Increases susceptibility to infection especially from fungi, encapsulated bacteria and gram-negative bacteria such as Staph.

45
Q

Name the two classes of neutropenia.

A

Acquired (more common) and Hereditary (rare).

46
Q

Name two types of acquired neutropenia.

A

Drug-induced - especially cytotoxic cancer drugs and autoimmune such as anti-neutrophil antibodies.

47
Q

Name 3 types of hereditary neutropenia.

A

Familial (benign), cyclic, and infantile genetic agranulocytosis (congenital).

48
Q

What are adhesion molecules?

A

Adhesion molecules are molecules on the surfaces of cells such as neutrophils, macrophages and vascular epithelial cells that bind to eachother so that these cells can cross the vasculature and go into the tissues.

49
Q

Name 4 types of adhesion molecules.

A

Vascular addressin (on neutrophil) or CD34 binds to L-selectin (on vascular epithelium), Integrin or LAF-1 (on neutrophil) binds to ICAM-1 on vascular epithelium.

50
Q

What is CD18?

A

CD-18 makes up the common beta subunits that are part of the LAF-1 family of adhesion molecules.

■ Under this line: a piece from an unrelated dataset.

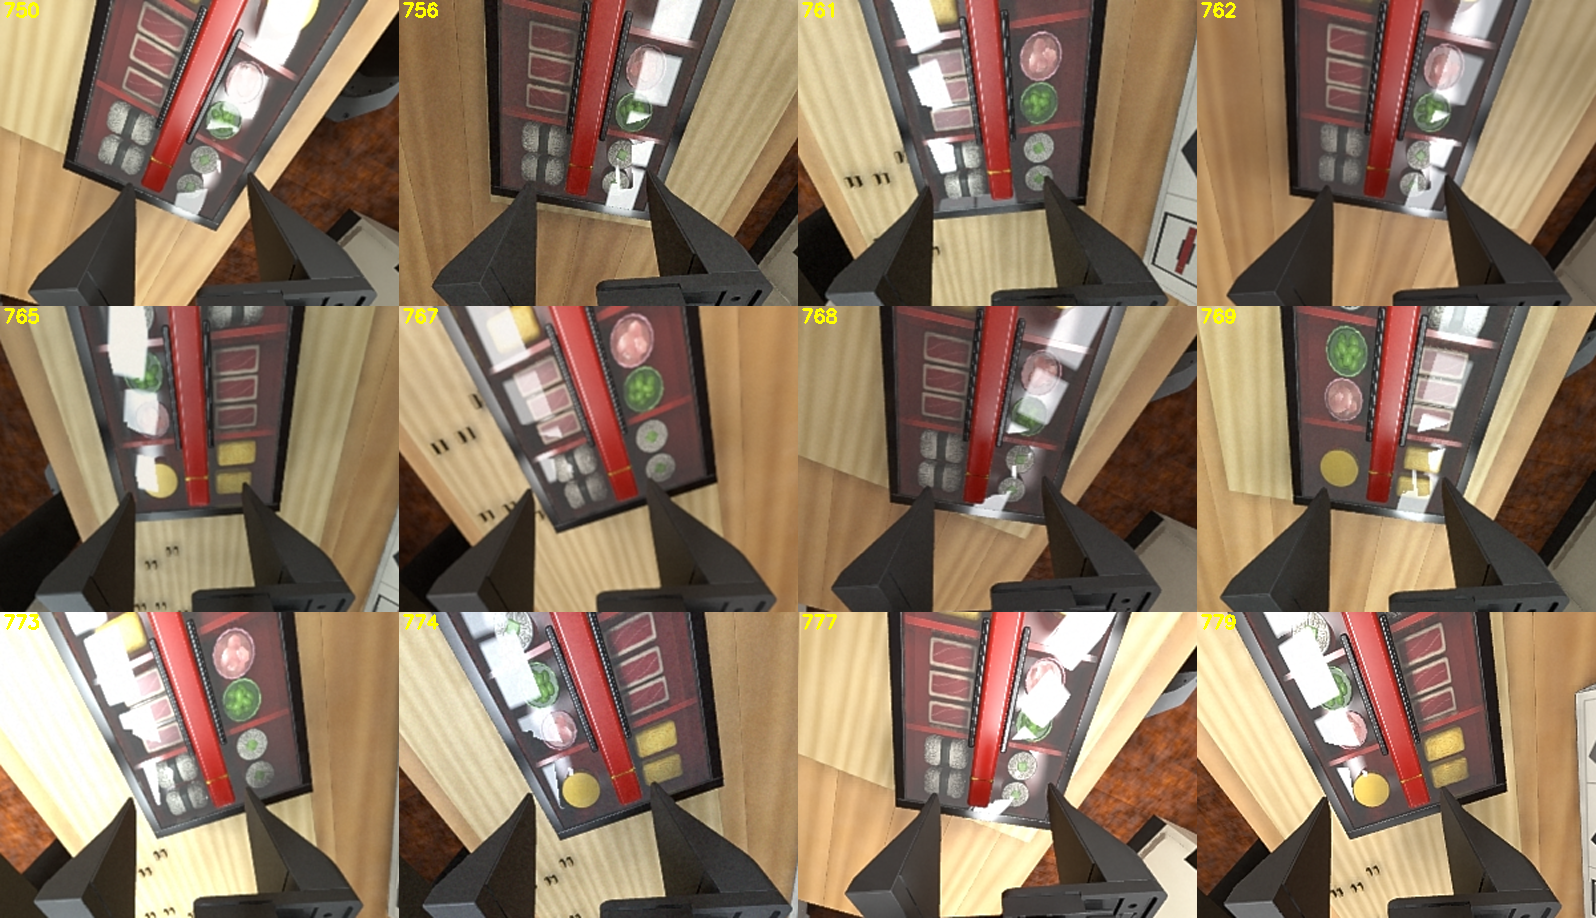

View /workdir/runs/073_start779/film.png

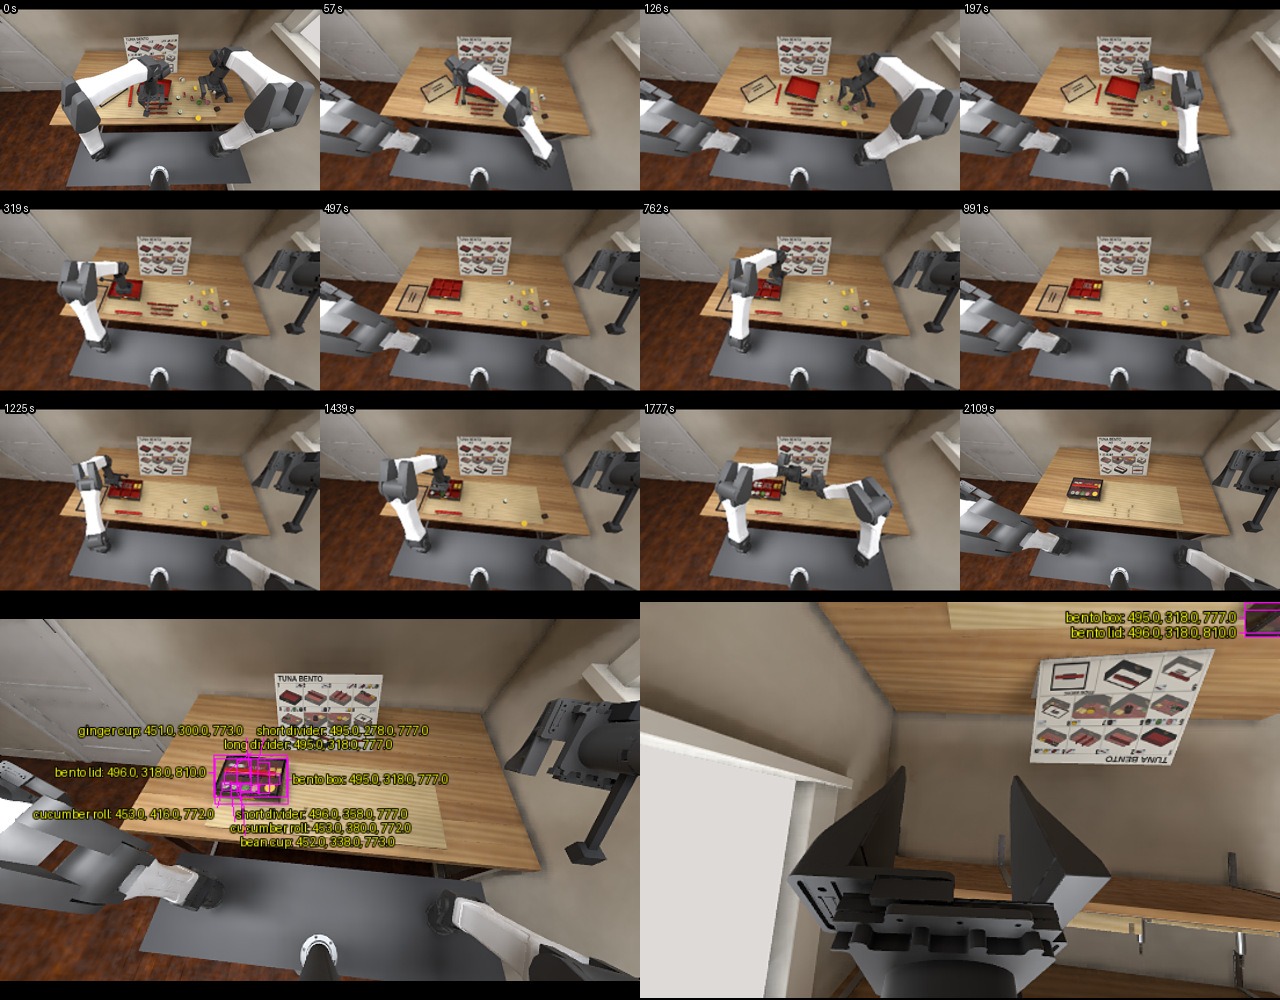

Deficient CD18 leads to a disease called Leukocyte adhesion deficiency.

51
Q

What is the acute phase response?

A

A complex systemic early-defense system activated by trauma, infection, stress, neoplasia, and inflammation.

52
Q

The acute phase response is mediated by what?

A

Acute phase proteins. Bacteria induce macrophages to produce IL-6. IL-6 acts on hepatocytes to induce synthesis of acute phase proteins.

53
Q

What are the acute phase proteins and what is their role?

A

C-reactive protein - acts as an opsonin and is used to identify patients with active inflammatory processes.
Ferritin - binds and sequesters iron to inhibit microbial growth.
fibrinogen - a coagulation factor (the levels of fibrinogen correlate with the erythrocyte sedimentation rate which is measured as an inflammation indicator).
Albumin - production is down-regulated during acute phase response.
Mannose-binding lectin - binds to bacteria and activates complement.

54
Q

What do virus infected cells produce?

A

alpha and beta Interferon.

55
Q

What do the Interferons do?

A
  1. induce resistance to viral replication in all cells.
  2. increase expression of ligands for receptors on NK cells.
  3. activate NK cells to kill the virus-infected cell.
  4. cause viral dsRNA to activate RNAse L leading to degradation of mRNA and apoptosis.
  5. increases the expression of MHCI molecules on nucleated cells.
56
Q

What do NK cells do?

A
  1. kill virus infected cells with intracellular pathogens and tumors using cytotoxic granules with perforin and granzymes.
  2. kill infected cells and tumors that express stress molecules.
  3. bind to and kill antibody-coated pathogens - this is called antibody dependent cell-mediated cytotoxicity (ADCC).
57
Q

How are NK cells activated?

A

Virus infected cells produce Interferons (INF-a, INF-B) and cytokines (TNF-a and IL-12). These activate NK cells.

58
Q

What is the result of NK cell deficiencies?

A

The person will be susceptible to severe and/or recurrent infection with herpes viruses such as Herpes zoster, Herpes simplex, Epstein-Barr virus and Cytomegalovirus.